Walking as Active Recovery
Both the host and Stacy Sims champion walking as an under-appreciated active recovery tool. The host mentions she finds it “incredibly useful particularly with leg day” and now considers it her favorite. Stacy adds that people often neglect active recovery because they’re stuck in a “go-go” gym mindset, forgetting that low-stress movement is what actually enables adaptation. She also mentions easy aqua jogging or swimming as alternatives, but walking is the most accessible. The segment emphasizes that active recovery is not about burning calories but about creating the internal environment for repair — a concept many midlife women need to embrace as their recovery window widens.
Exercise creates muscle tear-down, inflammation, and bone stress. Active recovery like walking creates low mechanical stress while elevating blood flow, which functions as a nutrient transporter. The increased circulation brings amino acids, glucose, and other repair substrates to the tissues and removes lactic acid and metabolic byproducts. The gentle joint movement also pumps synovial fluid, nourishing cartilage, and helps clear inflammatory markers. This metabolic recovery accelerates tissue repair and adaptation, making it especially important when recovery capacity is blunted by hormonal changes.

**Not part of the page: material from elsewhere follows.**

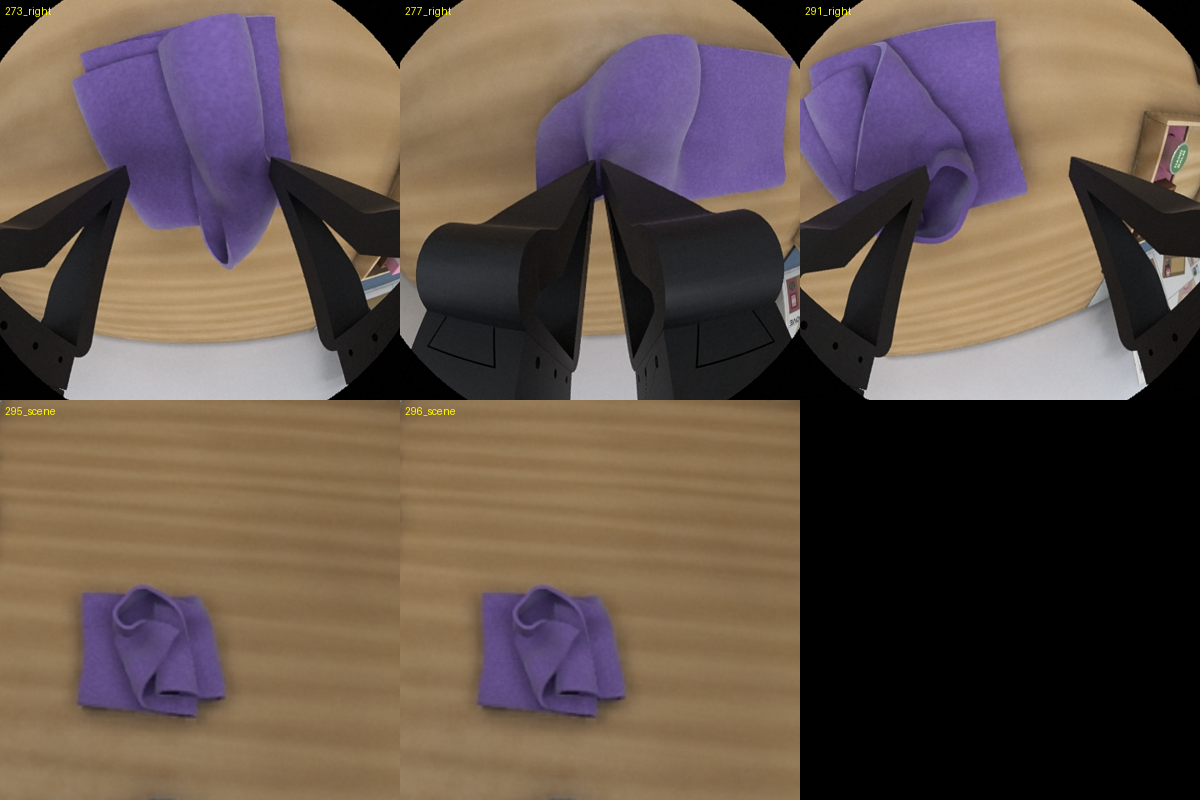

Host: “One of the things I have found to be incredibly useful particularly with leg day is walking. So I feel like walking maybe is my favorite … active recovery.”
When we talk about active recovery going for a walk, going for an easy aqua jog or an easy swim, anything that's going to create low amount of stress with increased blood flow to the muscle. Because if we're talking about blood flow to the muscle, that's our nutrient transporter. It's the way that we bring more nutrition to all of the working muscles and tendons and bones, and it's a way we can take away some of the waste product.